Shyam Srinivasan, Analyst
Got it. Thank you and all the best.
Operator, Operator
Thank you. The next question is from Saion Mukherjee from Nomura. Please go ahead.
Saion Mukherjee, Analyst
Yes. Thanks for the follow-up. Just one clarification as on the commentary on the US business when you talk about single-digit growth. What I understand is you've been talking about this even without REVLIMID before. So, let's say before REVLIMID kicked in, you were doing, let's say, $250 million a quarter, $1 billion a year. So, is that the base we should take for the next three, four years to see single-digit growth, and there will be volatility at around that due to REVLIMID. Is that what you meant?

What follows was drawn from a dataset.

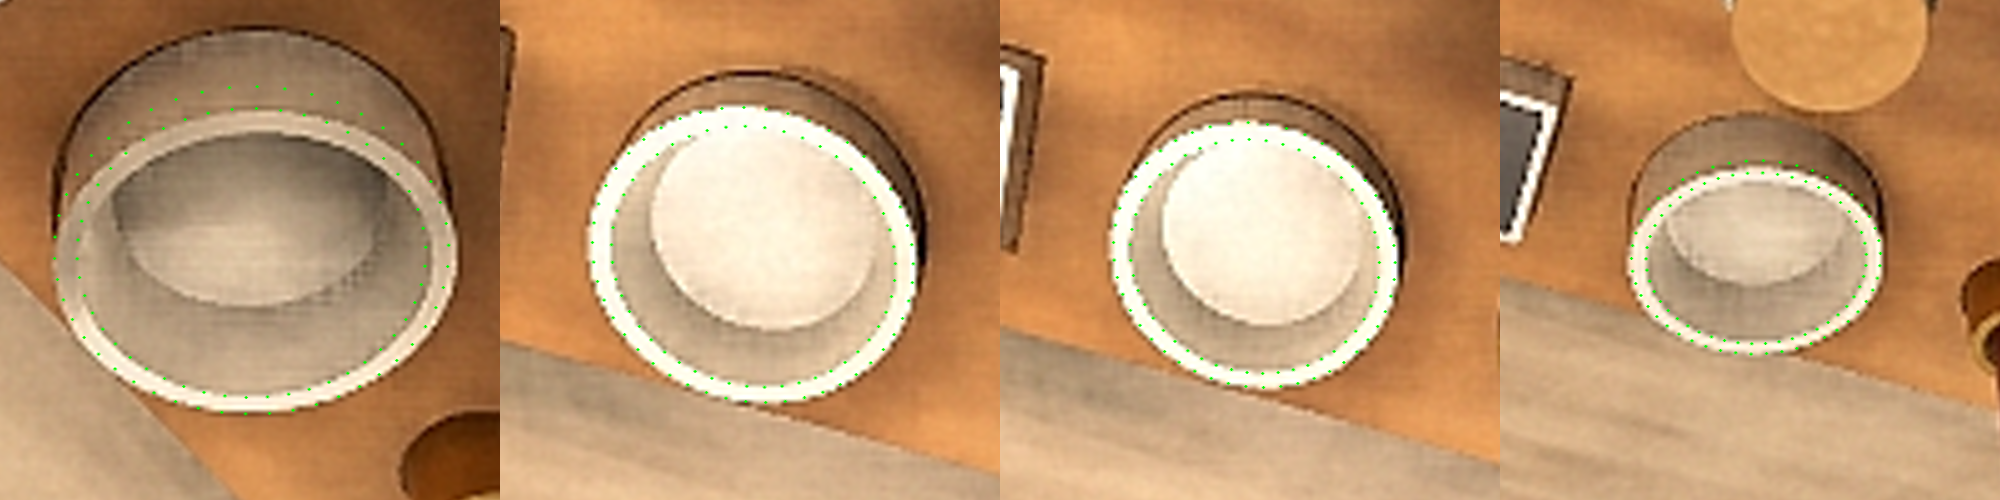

Or you're saying that on this larger base that you have used, you can grow single-digit in the US?
Erez Israeli, CEO
I believe that we can grow on the cover base over time.
Saion Mukherjee, Analyst
Okay. And just to follow-up on you talking about 30 odd product launches. How many of them do you think would be complex? And is there any improved visibility over the past year or so based on your FDA interaction, that you're more clarity on these launches next year? And basically, if you can give some color on the quality of launches versus the CRU, is it going to improve or remain the same if you can give some color on that?
Erez Israeli, CEO
If I'm not taking into account the complexity, the quality of the launches will be better. Some of them will be bigger quarters; some of them smaller. In terms of the pipeline of complex products or products that can be very big, this pipeline is going up as we speak, and we are working very hard on it. I believe that we'll have a very interesting pipeline in the next few years for complex products. I don't know exactly what will be the onset of which one of them, but it's a very interesting portfolio.
Saion Mukherjee, Analyst
Okay. Thank you. That’s helpful. Thank you.
Operator, Operator
I now hand the confidence over to Ms. Richa Periwal for closing comments.
Richa Periwal, Investor Relations
Thank you, everyone, for joining us today. If you have any follow-up questions, please reach out to the Investor Relations team. Thank you.
Operator, Operator
Thank you very much. On behalf of Dr. Reddy's Laboratories Limited that concludes this conference. Thank you for joining us. You may now disconnect your lines. Thank you.